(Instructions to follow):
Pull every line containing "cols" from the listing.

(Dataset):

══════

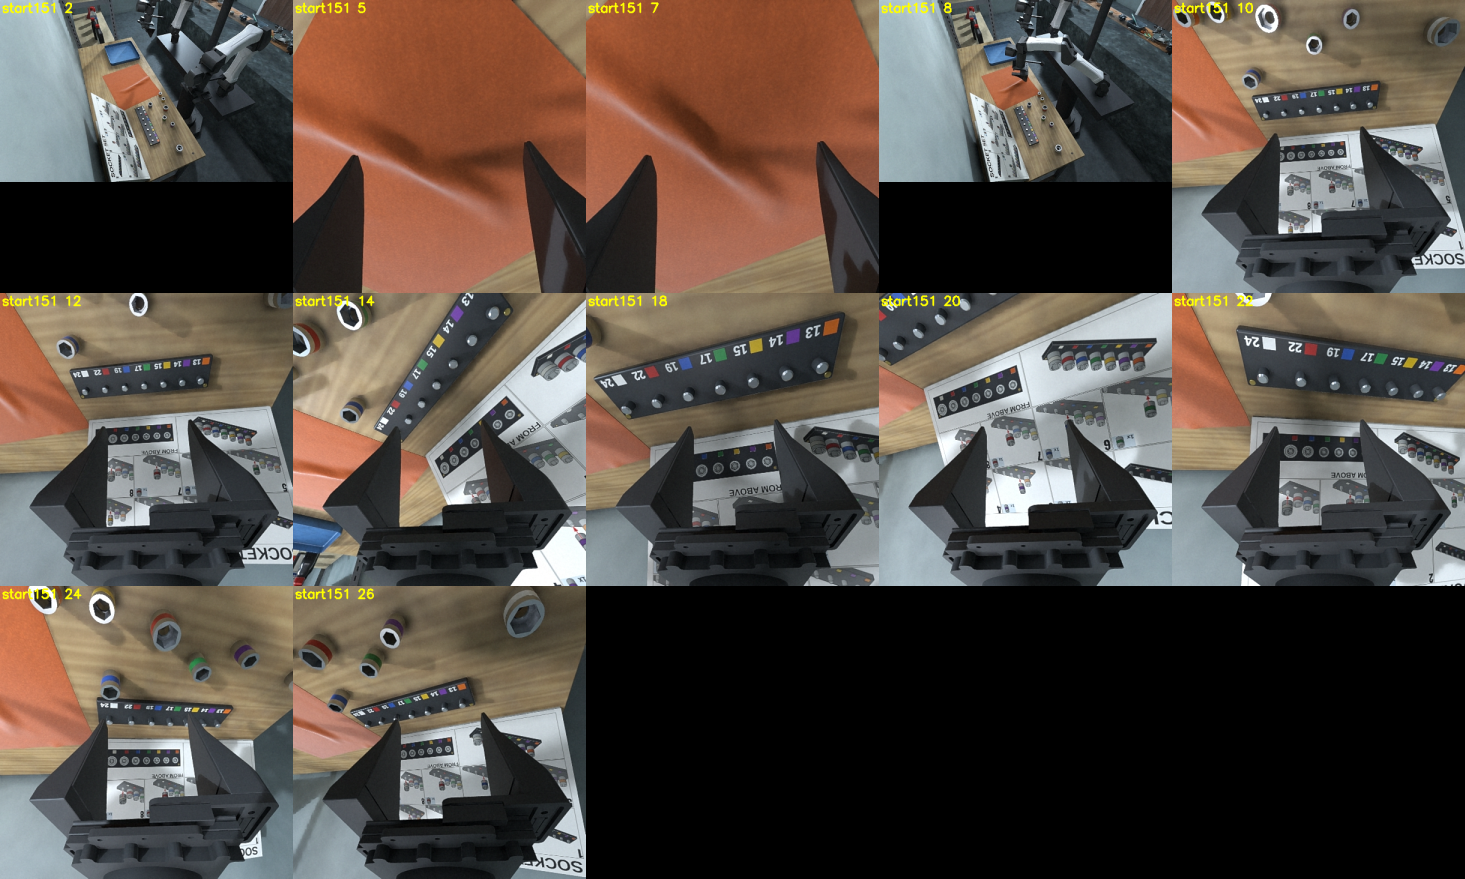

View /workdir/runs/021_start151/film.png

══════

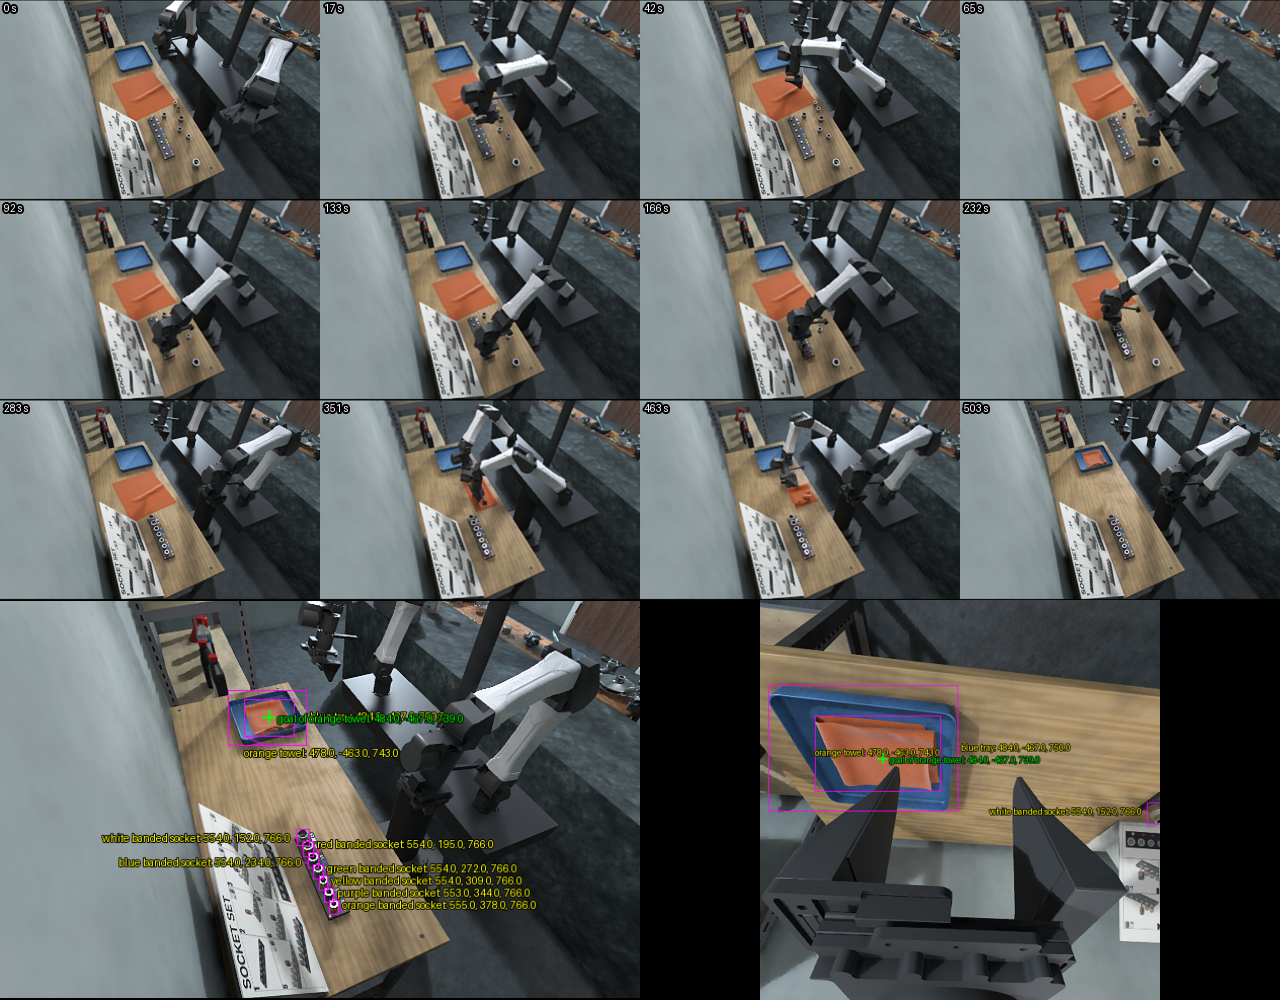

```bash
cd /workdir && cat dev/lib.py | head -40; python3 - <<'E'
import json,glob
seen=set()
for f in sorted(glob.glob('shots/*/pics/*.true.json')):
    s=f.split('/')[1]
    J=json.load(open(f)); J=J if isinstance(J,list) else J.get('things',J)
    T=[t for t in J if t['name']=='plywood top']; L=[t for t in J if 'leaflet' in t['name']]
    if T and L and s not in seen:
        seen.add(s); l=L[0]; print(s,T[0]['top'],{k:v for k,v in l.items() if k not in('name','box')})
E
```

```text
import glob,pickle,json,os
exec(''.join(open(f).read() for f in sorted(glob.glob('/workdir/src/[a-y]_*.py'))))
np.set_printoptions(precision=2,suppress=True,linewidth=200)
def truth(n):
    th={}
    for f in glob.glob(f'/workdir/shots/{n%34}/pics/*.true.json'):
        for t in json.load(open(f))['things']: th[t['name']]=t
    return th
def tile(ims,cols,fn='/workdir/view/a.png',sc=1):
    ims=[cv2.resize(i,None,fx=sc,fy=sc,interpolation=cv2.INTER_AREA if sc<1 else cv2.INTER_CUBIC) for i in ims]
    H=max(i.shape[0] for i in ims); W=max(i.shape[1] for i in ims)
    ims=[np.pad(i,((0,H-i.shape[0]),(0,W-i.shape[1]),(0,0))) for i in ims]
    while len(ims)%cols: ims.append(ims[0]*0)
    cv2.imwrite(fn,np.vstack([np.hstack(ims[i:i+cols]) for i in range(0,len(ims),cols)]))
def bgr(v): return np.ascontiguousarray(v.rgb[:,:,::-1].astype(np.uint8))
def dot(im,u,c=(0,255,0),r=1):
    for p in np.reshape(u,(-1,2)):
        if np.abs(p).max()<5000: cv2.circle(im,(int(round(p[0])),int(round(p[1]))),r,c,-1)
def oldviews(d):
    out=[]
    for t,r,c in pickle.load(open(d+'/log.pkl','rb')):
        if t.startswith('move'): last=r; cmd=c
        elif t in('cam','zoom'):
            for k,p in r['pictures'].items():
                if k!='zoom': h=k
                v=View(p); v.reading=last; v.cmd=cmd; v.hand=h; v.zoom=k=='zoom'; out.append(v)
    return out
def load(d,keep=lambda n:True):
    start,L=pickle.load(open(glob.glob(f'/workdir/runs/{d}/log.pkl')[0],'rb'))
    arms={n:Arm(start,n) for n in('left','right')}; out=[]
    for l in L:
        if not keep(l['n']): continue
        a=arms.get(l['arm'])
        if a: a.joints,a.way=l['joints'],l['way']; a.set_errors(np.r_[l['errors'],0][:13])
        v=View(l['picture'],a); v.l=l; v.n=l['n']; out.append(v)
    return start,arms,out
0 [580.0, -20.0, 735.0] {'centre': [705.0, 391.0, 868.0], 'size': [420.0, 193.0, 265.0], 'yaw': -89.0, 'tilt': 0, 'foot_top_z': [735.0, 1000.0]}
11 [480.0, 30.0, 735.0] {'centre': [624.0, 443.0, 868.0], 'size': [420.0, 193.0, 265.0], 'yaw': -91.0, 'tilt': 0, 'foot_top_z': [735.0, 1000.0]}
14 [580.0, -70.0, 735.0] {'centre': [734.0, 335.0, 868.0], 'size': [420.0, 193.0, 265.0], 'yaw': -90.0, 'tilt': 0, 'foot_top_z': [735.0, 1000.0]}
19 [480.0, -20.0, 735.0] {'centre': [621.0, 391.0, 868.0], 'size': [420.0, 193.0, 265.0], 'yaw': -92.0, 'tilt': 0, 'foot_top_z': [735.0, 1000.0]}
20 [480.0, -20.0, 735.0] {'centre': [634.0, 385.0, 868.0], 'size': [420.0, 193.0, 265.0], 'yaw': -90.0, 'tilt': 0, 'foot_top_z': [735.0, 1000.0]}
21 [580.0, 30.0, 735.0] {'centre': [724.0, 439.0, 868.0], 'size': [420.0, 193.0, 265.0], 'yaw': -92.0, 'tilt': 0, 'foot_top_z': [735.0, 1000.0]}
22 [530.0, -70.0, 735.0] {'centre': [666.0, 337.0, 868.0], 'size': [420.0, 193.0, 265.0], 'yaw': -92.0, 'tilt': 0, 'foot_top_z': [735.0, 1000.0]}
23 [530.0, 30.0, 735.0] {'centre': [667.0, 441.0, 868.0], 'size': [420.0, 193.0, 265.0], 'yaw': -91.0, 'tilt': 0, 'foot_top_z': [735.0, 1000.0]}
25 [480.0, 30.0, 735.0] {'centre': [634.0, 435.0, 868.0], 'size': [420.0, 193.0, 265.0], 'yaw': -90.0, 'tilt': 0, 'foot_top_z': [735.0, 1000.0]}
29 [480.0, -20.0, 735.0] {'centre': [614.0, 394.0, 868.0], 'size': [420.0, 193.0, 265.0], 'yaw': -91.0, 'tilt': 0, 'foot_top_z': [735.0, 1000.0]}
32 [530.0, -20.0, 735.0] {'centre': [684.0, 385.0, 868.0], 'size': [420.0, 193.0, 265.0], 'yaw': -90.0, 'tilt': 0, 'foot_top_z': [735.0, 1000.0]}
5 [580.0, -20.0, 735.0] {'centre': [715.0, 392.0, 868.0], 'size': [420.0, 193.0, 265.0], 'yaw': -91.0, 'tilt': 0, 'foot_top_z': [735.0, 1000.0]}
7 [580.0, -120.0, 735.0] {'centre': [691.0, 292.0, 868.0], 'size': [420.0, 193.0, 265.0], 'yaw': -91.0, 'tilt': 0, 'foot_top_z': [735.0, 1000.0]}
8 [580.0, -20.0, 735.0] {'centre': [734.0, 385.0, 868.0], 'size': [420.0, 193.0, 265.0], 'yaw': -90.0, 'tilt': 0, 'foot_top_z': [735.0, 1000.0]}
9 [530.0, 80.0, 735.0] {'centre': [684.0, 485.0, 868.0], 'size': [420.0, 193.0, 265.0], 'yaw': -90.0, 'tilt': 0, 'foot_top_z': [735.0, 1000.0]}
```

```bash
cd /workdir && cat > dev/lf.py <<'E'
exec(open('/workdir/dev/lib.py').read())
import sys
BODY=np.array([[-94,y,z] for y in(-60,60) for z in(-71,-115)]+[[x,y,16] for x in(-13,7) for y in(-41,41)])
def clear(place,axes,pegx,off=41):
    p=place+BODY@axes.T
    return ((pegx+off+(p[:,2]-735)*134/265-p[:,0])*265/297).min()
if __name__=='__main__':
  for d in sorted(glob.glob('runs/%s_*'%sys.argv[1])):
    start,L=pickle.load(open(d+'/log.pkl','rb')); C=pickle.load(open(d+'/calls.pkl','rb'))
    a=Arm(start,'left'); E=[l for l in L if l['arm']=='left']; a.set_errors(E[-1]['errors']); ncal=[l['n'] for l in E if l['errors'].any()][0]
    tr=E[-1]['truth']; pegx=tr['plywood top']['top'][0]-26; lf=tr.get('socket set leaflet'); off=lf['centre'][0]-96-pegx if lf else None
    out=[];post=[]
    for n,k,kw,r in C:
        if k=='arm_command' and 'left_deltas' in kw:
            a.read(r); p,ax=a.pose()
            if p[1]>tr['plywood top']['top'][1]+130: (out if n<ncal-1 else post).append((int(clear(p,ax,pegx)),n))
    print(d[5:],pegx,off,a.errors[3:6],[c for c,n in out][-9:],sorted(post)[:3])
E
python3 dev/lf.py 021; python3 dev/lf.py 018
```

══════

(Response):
def tile(ims,cols,fn='/workdir/view/a.png',sc=1):
    while len(ims)%cols: ims.append(ims[0]*0)
    cv2.imwrite(fn,np.vstack([np.hstack(ims[i:i+cols]) for i in range(0,len(ims),cols)]))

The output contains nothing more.